What part of state capture don't they like?

John Kane-Berman says getting rid of President Zuma will be only half the battle won

You cannot be a supporter of the African National Congress (ANC) without favouring state capture any more than you could previously be a supporter of the National Party (NP) without being in favour of apartheid.

Even though a growing number of people in the African National Congress (ANC) as well as in the South African Communist Party (SACP) and the Congress of South African Trade Unions (Cosatu) are bewailing the goings-on between President Jacob Zuma and the Gupta family, one thing the two parties and their union allies have always had in common is commitment to bring about a National Democratic Revolution in South Africa.

Key components of this revolutionary agenda include deploying loyal party cadres to capture all centres of power. The policy has been zealously implemented ever since the ANC came to power. There has never been any secret about it.   

Few of the ANC and SACP supporters currently up in arms at the president's behaviour have ever objected to this policy of state capture. In their eyes, what Mr Zuma has done wrong is to abuse it. Instead of using it to commandeer the state to benefit his party and its communist and union allies, he has used it to enrich himself, his family, and their business associates, some resident in Saxonwold, others at the helm of one or another state-owned company.  

When the head of one such company, Eskom, used his position some years ago to secure funding for the ANC via Chancellor House, there was little objection from all those ANC luminaries now queuing up to save South Africa from Mr Zuma.

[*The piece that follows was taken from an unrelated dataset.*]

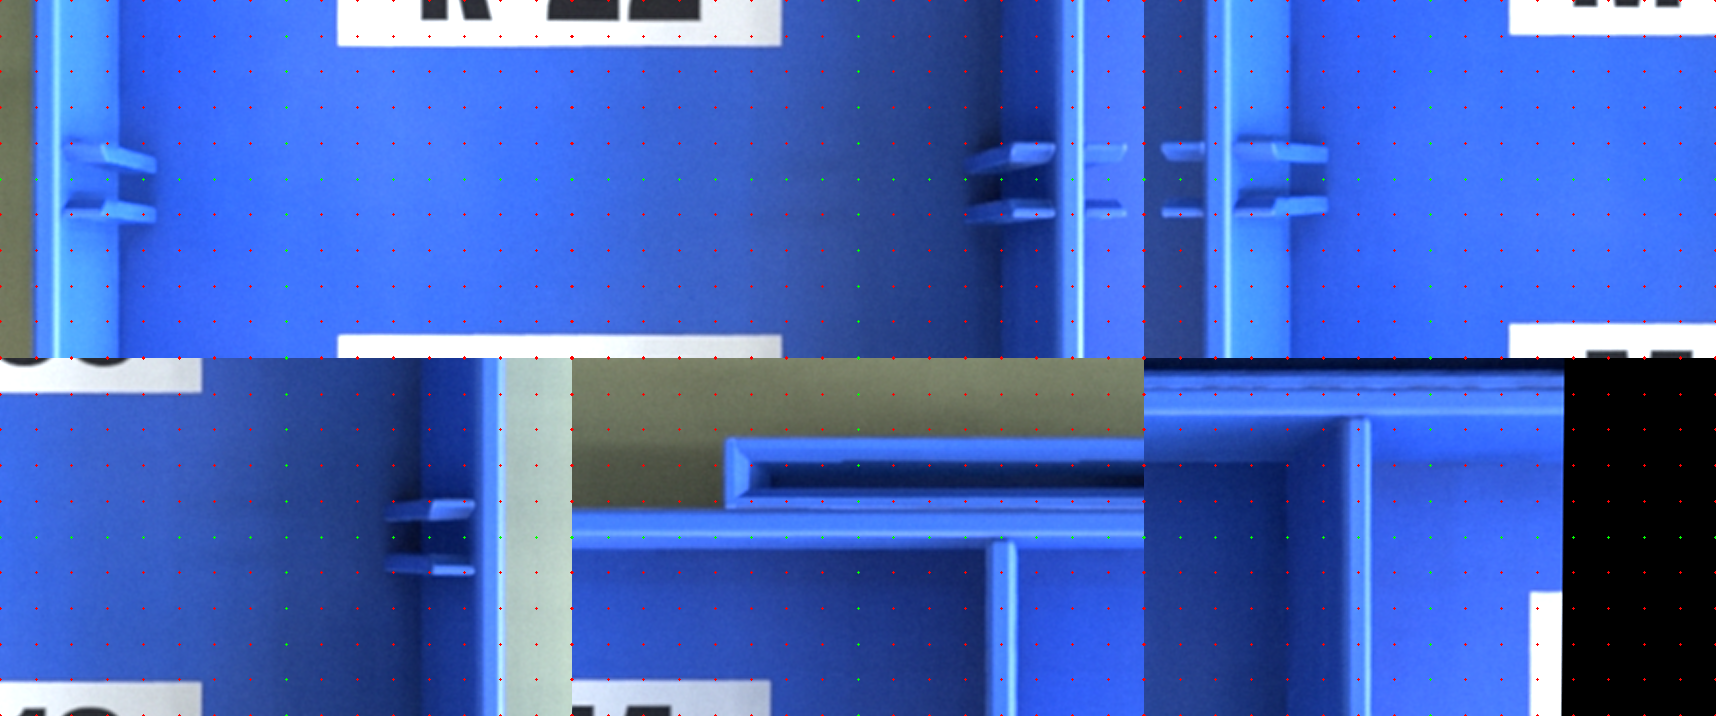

Nor had very many of them objected when President Thabo Mbeki and the then speaker of the National Assembly, Frene Ginwala, torpedoed the investigation by the parliamentary standing committee on public accounts (Scopa) into the R47 million arms deal out of which the charges now facing Mr Zuma arise. Mr Zuma's never-ending attempts to thwart investigations into his behaviour merely echo a precedent set 17 years ago by the ANC and its obedient parliamentary caucus.

One of those now in revolt against Mr Zuma is a former ANC secretary general, Cheryl Carolus. She says she will not "forgive" him for allowing "tsotsis" to capture the ANC and the country. Yes, but if she and others succeed in getting rid of Mr Zuma, what then? Will it be back to business as usual for the benefit of the party instead of for Mr Zuma and his associates?

Or will Ms Carolus and the others now in revolt against Mr Zuma insist that the ANC disband all its deployment committees? Will they demand that the public service is no longer viewed as a centre of power to be captured via cadre deployment? Will public servants be told to do their constitutional duties instead of their revolutionary ones?   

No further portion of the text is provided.